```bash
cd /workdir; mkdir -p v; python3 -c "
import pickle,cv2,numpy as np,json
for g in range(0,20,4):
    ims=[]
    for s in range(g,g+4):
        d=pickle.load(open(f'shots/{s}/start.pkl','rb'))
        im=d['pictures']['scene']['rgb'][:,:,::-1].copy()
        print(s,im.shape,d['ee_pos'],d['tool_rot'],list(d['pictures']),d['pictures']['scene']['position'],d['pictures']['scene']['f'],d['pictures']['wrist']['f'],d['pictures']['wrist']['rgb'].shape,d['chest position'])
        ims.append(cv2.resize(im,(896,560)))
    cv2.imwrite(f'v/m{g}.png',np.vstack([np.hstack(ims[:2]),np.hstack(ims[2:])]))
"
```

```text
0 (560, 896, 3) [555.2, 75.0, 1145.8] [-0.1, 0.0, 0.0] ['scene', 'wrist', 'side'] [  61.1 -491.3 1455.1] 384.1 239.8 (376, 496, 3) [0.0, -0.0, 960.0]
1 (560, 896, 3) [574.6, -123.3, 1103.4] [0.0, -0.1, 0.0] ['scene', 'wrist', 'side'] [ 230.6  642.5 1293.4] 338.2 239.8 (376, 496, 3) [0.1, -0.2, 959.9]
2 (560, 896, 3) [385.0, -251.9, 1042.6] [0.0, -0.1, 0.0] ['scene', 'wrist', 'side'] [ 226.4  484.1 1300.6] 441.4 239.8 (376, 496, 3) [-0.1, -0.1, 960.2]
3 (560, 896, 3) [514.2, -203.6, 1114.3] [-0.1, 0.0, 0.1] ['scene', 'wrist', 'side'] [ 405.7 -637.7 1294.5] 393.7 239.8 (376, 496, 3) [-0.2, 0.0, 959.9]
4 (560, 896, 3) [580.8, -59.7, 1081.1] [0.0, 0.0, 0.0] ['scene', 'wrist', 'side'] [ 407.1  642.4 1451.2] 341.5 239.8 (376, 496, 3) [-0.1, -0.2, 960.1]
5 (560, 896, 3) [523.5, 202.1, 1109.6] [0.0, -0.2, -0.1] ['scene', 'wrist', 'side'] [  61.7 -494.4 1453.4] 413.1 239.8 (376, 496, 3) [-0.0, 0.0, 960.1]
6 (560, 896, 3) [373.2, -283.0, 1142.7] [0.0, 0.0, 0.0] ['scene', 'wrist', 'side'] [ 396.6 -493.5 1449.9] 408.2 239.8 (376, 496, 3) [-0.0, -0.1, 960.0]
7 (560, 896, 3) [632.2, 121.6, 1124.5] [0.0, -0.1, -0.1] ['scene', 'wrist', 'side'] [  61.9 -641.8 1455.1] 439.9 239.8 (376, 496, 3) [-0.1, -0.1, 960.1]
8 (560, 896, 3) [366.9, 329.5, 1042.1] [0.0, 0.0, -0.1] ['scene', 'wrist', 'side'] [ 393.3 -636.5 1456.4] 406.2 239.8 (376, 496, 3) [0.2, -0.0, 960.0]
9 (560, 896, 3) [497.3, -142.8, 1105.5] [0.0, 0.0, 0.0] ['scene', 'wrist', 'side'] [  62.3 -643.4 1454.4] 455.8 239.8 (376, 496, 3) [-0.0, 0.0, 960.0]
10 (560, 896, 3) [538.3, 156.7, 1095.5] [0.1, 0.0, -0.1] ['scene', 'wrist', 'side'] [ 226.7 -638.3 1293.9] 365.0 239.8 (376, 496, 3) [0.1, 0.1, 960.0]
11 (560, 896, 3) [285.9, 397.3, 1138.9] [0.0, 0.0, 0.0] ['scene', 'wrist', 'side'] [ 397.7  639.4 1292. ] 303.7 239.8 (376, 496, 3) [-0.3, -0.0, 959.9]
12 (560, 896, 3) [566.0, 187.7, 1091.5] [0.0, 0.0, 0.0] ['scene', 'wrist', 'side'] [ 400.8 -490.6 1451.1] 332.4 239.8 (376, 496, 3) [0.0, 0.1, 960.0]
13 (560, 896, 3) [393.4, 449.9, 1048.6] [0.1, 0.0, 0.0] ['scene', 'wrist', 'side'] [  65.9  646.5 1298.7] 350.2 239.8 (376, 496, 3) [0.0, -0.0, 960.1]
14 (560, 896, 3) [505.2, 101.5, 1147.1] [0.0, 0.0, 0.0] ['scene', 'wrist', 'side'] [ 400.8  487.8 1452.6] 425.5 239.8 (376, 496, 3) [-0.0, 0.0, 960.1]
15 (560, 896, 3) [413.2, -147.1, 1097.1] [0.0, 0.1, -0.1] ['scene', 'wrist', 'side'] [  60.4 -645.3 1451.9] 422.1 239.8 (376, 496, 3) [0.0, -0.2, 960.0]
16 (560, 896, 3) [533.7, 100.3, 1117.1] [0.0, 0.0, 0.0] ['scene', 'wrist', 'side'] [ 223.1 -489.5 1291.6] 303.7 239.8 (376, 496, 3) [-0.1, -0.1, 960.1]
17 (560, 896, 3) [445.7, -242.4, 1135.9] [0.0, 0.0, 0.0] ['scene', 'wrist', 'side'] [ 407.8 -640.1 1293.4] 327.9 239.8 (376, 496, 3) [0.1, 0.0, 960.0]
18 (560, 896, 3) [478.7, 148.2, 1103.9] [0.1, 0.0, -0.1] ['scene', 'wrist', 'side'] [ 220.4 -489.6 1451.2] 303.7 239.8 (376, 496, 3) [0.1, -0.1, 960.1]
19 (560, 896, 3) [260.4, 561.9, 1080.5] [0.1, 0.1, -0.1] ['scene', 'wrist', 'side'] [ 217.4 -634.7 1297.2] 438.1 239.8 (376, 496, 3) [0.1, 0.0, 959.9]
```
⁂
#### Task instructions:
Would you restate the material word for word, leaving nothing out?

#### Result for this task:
```bash
cd /workdir; mkdir -p v; python3 -c "
import pickle,cv2,numpy as np,json
for g in range(0,20,4):
    ims=[]
    for s in range(g,g+4):
        d=pickle.load(open(f'shots/{s}/start.pkl','rb'))
        im=d['pictures']['scene']['rgb'][:,:,::-1].copy()
        print(s,im.shape,d['ee_pos'],d['tool_rot'],list(d['pictures']),d['pictures']['scene']['position'],d['pictures']['scene']['f'],d['pictures']['wrist']['f'],d['pictures']['wrist']['rgb'].shape,d['chest position'])
        ims.append(cv2.resize(im,(896,560)))
    cv2.imwrite(f'v/m{g}.png',np.vstack([np.hstack(ims[:2]),np.hstack(ims[2:])]))
"
```

```text
0 (560, 896, 3) [555.2, 75.0, 1145.8] [-0.1, 0.0, 0.0] ['scene', 'wrist', 'side'] [  61.1 -491.3 1455.1] 384.1 239.8 (376, 496, 3) [0.0, -0.0, 960.0]
1 (560, 896, 3) [574.6, -123.3, 1103.4] [0.0, -0.1, 0.0] ['scene', 'wrist', 'side'] [ 230.6  642.5 1293.4] 338.2 239.8 (376, 496, 3) [0.1, -0.2, 959.9]
2 (560, 896, 3) [385.0, -251.9, 1042.6] [0.0, -0.1, 0.0] ['scene', 'wrist', 'side'] [ 226.4  484.1 1300.6] 441.4 239.8 (376, 496, 3) [-0.1, -0.1, 960.2]
3 (560, 896, 3) [514.2, -203.6, 1114.3] [-0.1, 0.0, 0.1] ['scene', 'wrist', 'side'] [ 405.7 -637.7 1294.5] 393.7 239.8 (376, 496, 3) [-0.2, 0.0, 959.9]
4 (560, 896, 3) [580.8, -59.7, 1081.1] [0.0, 0.0, 0.0] ['scene', 'wrist', 'side'] [ 407.1  642.4 1451.2] 341.5 239.8 (376, 496, 3) [-0.1, -0.2, 960.1]
5 (560, 896, 3) [523.5, 202.1, 1109.6] [0.0, -0.2, -0.1] ['scene', 'wrist', 'side'] [  61.7 -494.4 1453.4] 413.1 239.8 (376, 496, 3) [-0.0, 0.0, 960.1]
6 (560, 896, 3) [373.2, -283.0, 1142.7] [0.0, 0.0, 0.0] ['scene', 'wrist', 'side'] [ 396.6 -493.5 1449.9] 408.2 239.8 (376, 496, 3) [-0.0, -0.1, 960.0]
7 (560, 896, 3) [632.2, 121.6, 1124.5] [0.0, -0.1, -0.1] ['scene', 'wrist', 'side'] [  61.9 -641.8 1455.1] 439.9 239.8 (376, 496, 3) [-0.1, -0.1, 960.1]
8 (560, 896, 3) [366.9, 329.5, 1042.1] [0.0, 0.0, -0.1] ['scene', 'wrist', 'side'] [ 393.3 -636.5 1456.4] 406.2 239.8 (376, 496, 3) [0.2, -0.0, 960.0]
9 (560, 896, 3) [497.3, -142.8, 1105.5] [0.0, 0.0, 0.0] ['scene', 'wrist', 'side'] [  62.3 -643.4 1454.4] 455.8 239.8 (376, 496, 3) [-0.0, 0.0, 960.0]
10 (560, 896, 3) [538.3, 156.7, 1095.5] [0.1, 0.0, -0.1] ['scene', 'wrist', 'side'] [ 226.7 -638.3 1293.9] 365.0 239.8 (376, 496, 3) [0.1, 0.1, 960.0]
11 (560, 896, 3) [285.9, 397.3, 1138.9] [0.0, 0.0, 0.0] ['scene', 'wrist', 'side'] [ 397.7  639.4 1292. ] 303.7 239.8 (376, 496, 3) [-0.3, -0.0, 959.9]
12 (560, 896, 3) [566.0, 187.7, 1091.5] [0.0, 0.0, 0.0] ['scene', 'wrist', 'side'] [ 400.8 -490.6 1451.1] 332.4 239.8 (376, 496, 3) [0.0, 0.1, 960.0]
13 (560, 896, 3) [393.4, 449.9, 1048.6] [0.1, 0.0, 0.0] ['scene', 'wrist', 'side'] [  65.9  646.5 1298.7] 350.2 239.8 (376, 496, 3) [0.0, -0.0, 960.1]
14 (560, 896, 3) [505.2, 101.5, 1147.1] [0.0, 0.0, 0.0] ['scene', 'wrist', 'side'] [ 400.8  487.8 1452.6] 425.5 239.8 (376, 496, 3) [-0.0, 0.0, 960.1]
15 (560, 896, 3) [413.2, -147.1, 1097.1] [0.0, 0.1, -0.1] ['scene', 'wrist', 'side'] [  60.4 -645.3 1451.9] 422.1 239.8 (376, 496, 3) [0.0, -0.2, 960.0]
16 (560, 896, 3) [533.7, 100.3, 1117.1] [0.0, 0.0, 0.0] ['scene', 'wrist', 'side'] [ 223.1 -489.5 1291.6] 303.7 239.8 (376, 496, 3) [-0.1, -0.1, 960.1]
17 (560, 896, 3) [445.7, -242.4, 1135.9] [0.0, 0.0, 0.0] ['scene', 'wrist', 'side'] [ 407.8 -640.1 1293.4] 327.9 239.8 (376, 496, 3) [0.1, 0.0, 960.0]
18 (560, 896, 3) [478.7, 148.2, 1103.9] [0.1, 0.0, -0.1] ['scene', 'wrist', 'side'] [ 220.4 -489.6 1451.2] 303.7 239.8 (376, 496, 3) [0.1, -0.1, 960.1]
19 (560, 896, 3) [260.4, 561.9, 1080.5] [0.1, 0.1, -0.1] ['scene', 'wrist', 'side'] [ 217.4 -634.7 1297.2] 438.1 239.8 (376, 496, 3) [0.1, 0.0, 959.9]
```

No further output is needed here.